From mapping elements to precision Galactic Archaeology

Over the past decade, the original GALAH survey measured the chemical fingerprints of nearly one million stars and transformed our view of the Milky Way. These observations revealed how stellar populations trace the Galaxy’s structure, mergers, and enrichment history.

GALAH 2 takes the next step.

Rather than increasing sample size alone, GALAH 2 focuses on extracting the full physical information contained in stellar spectra. By combining high signal-to-noise multiplex observations with ultra-high-precision benchmark spectroscopy, GALAH 2 establishes a calibration framework that enables abundance measurements precise enough to identify stellar birth environments, trace merger debris, and connect stellar physics with galaxy evolution across the Hertzsprung–Russell diagram.

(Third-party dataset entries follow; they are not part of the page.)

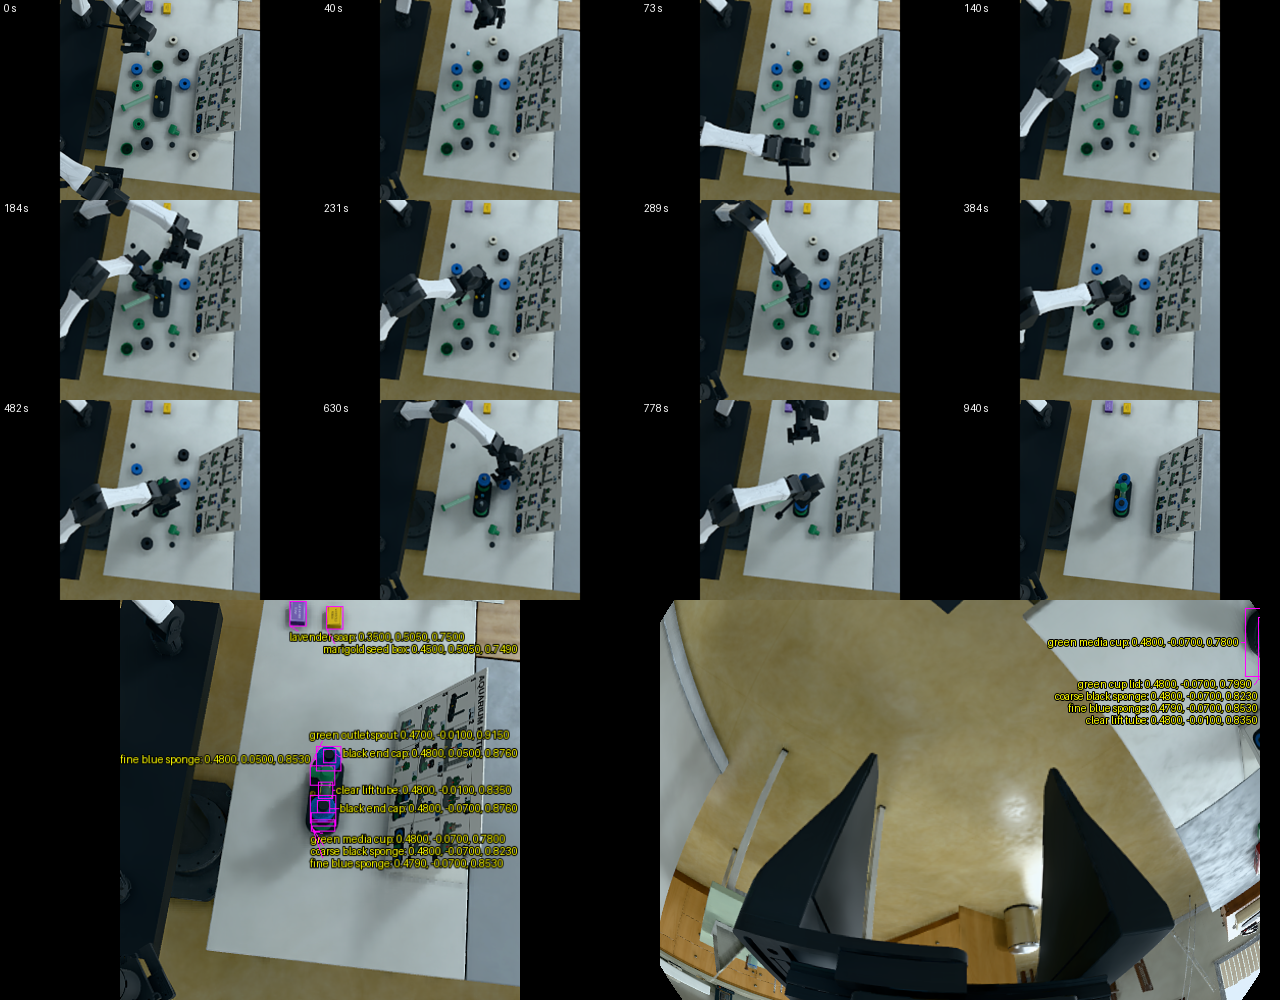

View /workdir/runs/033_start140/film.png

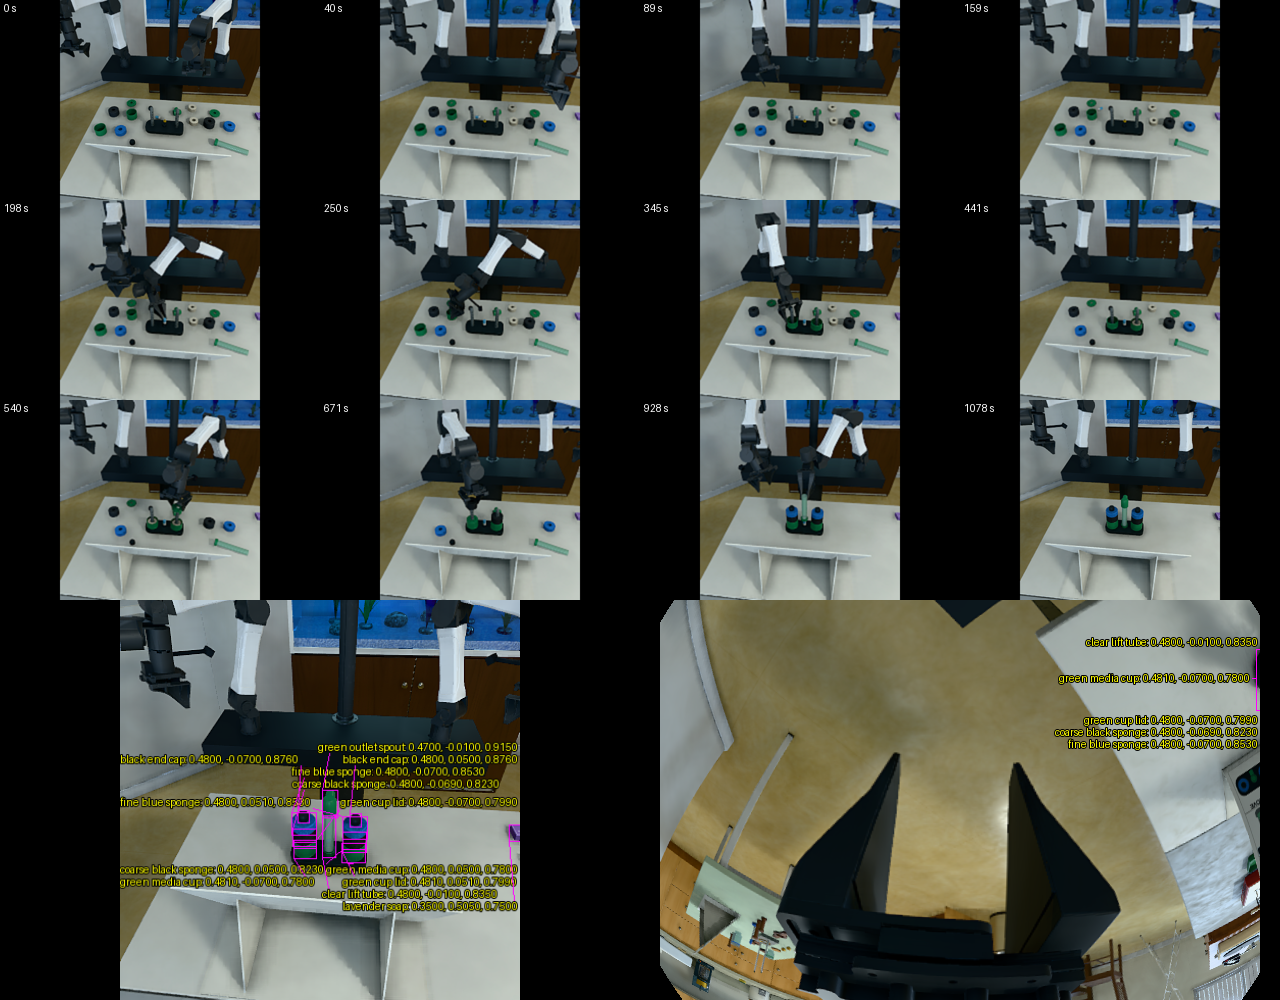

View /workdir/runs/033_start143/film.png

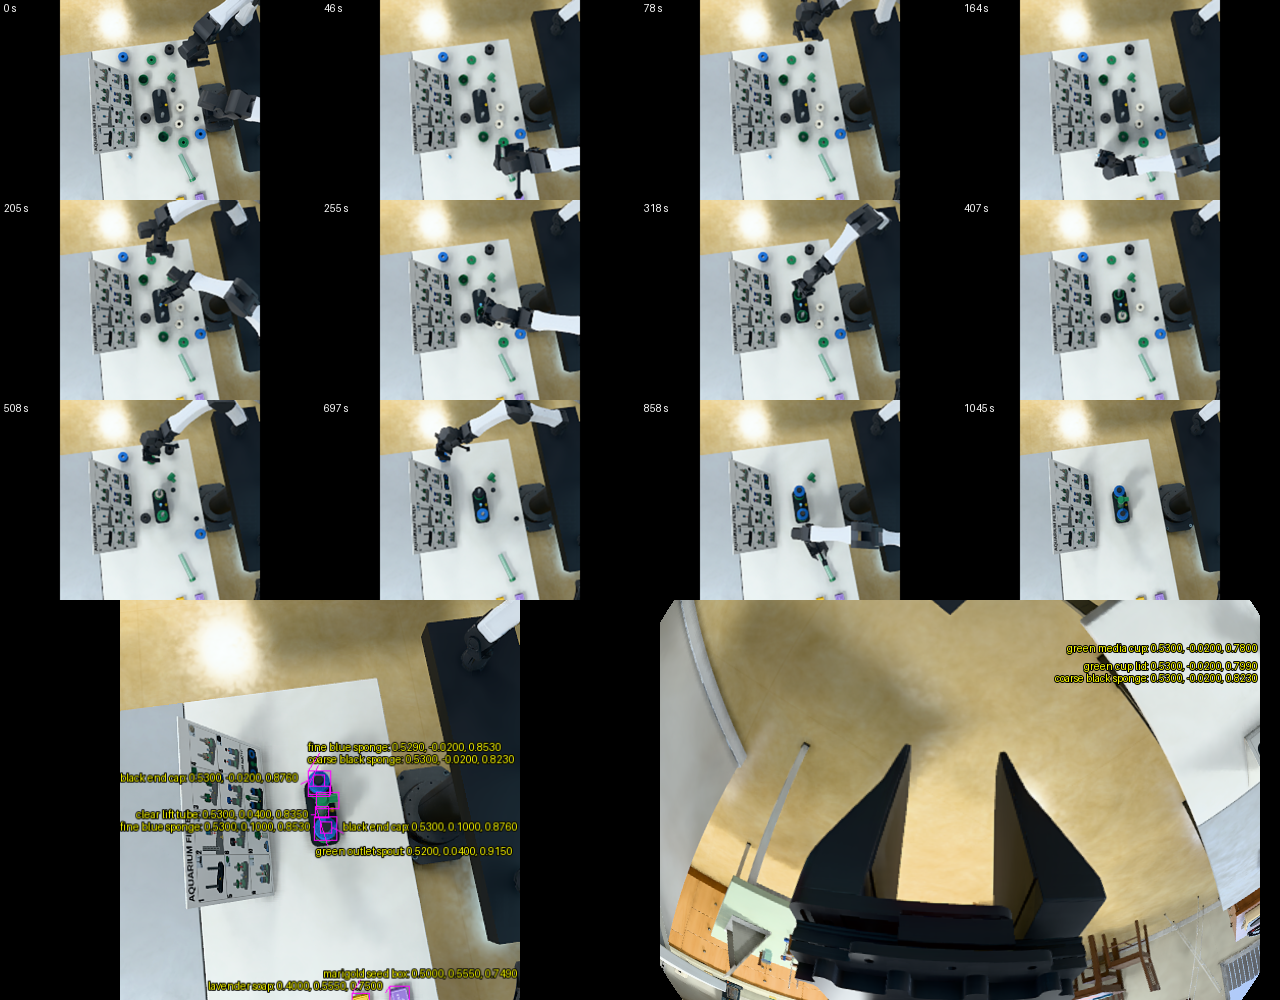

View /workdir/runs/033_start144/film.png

This marks a transition from mapping elemental abundance trends to reconstructing the formation history of the Milky Way with precision Galactic Archaeology.

Example spectra with isotope ratio measurements by McKenzie et al. (2024). Example spectra with isotope ratio measurements by McKenzie et al. (2024).

The significantly larger wavelength coverage and higher precision achieved with GALAH 2 will allow us to extract more elements and the smallest changes among them, such as isotope ratios (Figure Credits: Sven Buder and Thomas Nordlander as well as McKenzie et al. 2024).

Observational strategy

GALAH 2 combines two complementary observing modes at the Anglo-Australian Telescope.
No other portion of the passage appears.